Keep this in mind, creating a "non-platform-independent" of some of PHP's code. Our next discussion, except specifically, assumes long to be 64bits

IEEE 754 floating point counting method, I do not quote here, we are interested can see for themselves, the key point is that the mantissa of the double with 52 bit to save, calculate the hidden 1-bit effective bit, a total of 53bits.

Here, a very interesting question arises, we use the C code example (assuming Long is 64bits):

The code is as follows:

Long a = x;

assert (A = = (long) (double) a);

Excuse me, what is the value of a in the range of time, the above code can assert success? (Stay in the final solution of the article)

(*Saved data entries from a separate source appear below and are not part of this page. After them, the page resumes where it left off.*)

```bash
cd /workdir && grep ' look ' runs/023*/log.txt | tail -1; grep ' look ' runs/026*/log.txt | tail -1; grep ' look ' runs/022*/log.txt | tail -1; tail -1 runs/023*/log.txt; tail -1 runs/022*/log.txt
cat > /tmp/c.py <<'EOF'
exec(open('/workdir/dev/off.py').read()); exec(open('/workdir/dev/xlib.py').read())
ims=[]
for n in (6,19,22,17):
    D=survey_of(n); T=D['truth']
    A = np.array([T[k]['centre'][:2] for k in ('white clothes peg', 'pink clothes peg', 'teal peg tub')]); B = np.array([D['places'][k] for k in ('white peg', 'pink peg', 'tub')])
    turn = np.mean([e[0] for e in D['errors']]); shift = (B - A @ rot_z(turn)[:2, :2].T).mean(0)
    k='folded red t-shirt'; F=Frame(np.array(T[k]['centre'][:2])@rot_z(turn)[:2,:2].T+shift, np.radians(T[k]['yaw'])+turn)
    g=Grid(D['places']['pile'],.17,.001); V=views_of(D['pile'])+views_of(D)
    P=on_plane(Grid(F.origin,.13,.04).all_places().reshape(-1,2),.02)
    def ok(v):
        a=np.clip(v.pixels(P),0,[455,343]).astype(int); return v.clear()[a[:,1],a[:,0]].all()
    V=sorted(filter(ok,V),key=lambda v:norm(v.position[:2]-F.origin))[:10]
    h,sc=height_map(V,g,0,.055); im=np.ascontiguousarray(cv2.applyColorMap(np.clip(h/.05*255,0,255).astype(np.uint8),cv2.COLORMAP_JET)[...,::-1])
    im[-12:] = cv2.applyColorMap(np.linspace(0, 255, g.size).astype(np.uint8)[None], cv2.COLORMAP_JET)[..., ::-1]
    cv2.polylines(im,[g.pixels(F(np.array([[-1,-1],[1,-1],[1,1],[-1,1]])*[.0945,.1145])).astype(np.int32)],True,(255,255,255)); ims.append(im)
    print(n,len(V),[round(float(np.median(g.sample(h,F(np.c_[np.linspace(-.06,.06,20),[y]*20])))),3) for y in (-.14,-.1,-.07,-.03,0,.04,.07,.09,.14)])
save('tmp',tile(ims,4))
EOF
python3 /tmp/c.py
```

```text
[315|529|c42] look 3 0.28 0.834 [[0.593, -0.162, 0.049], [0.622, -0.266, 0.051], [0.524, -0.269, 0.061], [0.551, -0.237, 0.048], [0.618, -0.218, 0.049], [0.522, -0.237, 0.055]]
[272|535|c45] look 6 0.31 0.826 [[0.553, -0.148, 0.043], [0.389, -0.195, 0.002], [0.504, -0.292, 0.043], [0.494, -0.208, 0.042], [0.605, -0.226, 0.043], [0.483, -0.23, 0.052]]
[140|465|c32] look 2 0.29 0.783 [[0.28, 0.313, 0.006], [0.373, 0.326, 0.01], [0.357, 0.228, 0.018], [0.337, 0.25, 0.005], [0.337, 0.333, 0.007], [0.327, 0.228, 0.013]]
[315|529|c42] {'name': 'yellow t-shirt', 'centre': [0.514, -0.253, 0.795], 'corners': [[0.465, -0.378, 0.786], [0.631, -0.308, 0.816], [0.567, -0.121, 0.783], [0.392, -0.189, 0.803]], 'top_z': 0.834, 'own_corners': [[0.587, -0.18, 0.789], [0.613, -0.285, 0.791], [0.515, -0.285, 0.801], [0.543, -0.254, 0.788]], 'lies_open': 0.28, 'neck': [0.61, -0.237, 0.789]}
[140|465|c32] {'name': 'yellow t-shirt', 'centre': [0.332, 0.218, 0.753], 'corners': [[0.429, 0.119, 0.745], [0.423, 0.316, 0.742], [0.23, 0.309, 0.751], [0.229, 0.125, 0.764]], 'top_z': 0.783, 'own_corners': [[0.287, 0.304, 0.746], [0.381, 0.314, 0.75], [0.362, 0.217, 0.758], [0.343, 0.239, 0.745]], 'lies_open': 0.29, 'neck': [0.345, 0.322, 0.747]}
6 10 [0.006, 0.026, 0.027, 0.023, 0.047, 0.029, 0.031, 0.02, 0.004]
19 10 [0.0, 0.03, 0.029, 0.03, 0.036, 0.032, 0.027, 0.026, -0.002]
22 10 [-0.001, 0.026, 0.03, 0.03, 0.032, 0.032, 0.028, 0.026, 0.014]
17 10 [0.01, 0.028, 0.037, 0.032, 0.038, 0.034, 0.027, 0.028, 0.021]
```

Now that we're back to the point, PHP needs to read the script and parse the script before executing a script, and it also contains the zval of the literal in the script, such as the following script:

The code is as follows:

　　

$a = 9223372036854775807; 64-bit signed number maximum

$b = 9223372036854775808; Maximum Value +1

Var_dump ($a);

Var_dump ($b);

Output:

The code is as follows:

Int (9223372036854775807)

Float (9.22337203685E+18)

Also say, PHP in the lexical analysis stage, for a literal value, will be judged, whether the current system is beyond the range of LONG table values, if not, then use Lval to save, zval for Is_long, otherwise the dval said, Zval is_float.

All values greater than the largest integer value, we should be careful, because it may have a loss of precision:

The code is as follows:

　　

$a = 9223372036854775807;

$b = 9223372036854775808;

Var_dump ($a = = = ($b-1));

The output is false.

Now, with the discussion at the beginning, previously said, PHP's integer, may be 32 bits, or maybe 64 bits, then decided that some of the 64-bit can run normal code, may be due to stealth type conversion, the loss of precision, resulting in the code is not normal to run on the 32-bit system.

So, we have to be wary of this threshold, but in PHP we have already defined this threshold:

The code is as follows:

　　

Echo Php_int_max;

?>

Of course, to be safe, we should use strings to hold large integers, and use mathematical libraries such as bcmath to compute.

In addition, there is a key configuration, will let us create confusion, this configuration is php.precision, this configuration determines the PHP output a float value, the output of how many significant bits.

Finally, we look back at the question raised above, that is, a long integer, the maximum value is how much, to ensure that go to float and then back to long does not occur precision loss?

For example, for integers, we know that its binary representation is, 101, now, let's move to the right two digits, to 1.01, to the implied valid bit 1 of the high, and we get the binary value of storing 5 in double as:

The code is as follows:

0/* sign/10000000001/* digit */0100000000000000000000000000000000000000000000000000

The binary of 5 indicates that the slightest loss is saved in the tail part, in which case the transfer from double back to long does not occur without precision loss.

We know that Double uses 52 digits for the mantissa, which is the implied first 1, with a total of 53-bit precision. Then it can be concluded that if a long integer, the value is less than:

The code is as follows:

2^53-1 = 9007199254740991; Remember, we now assume that the 64bits long

So, this integer, in the event of a long->double->long numeric conversion, does not occur when the precision is lost.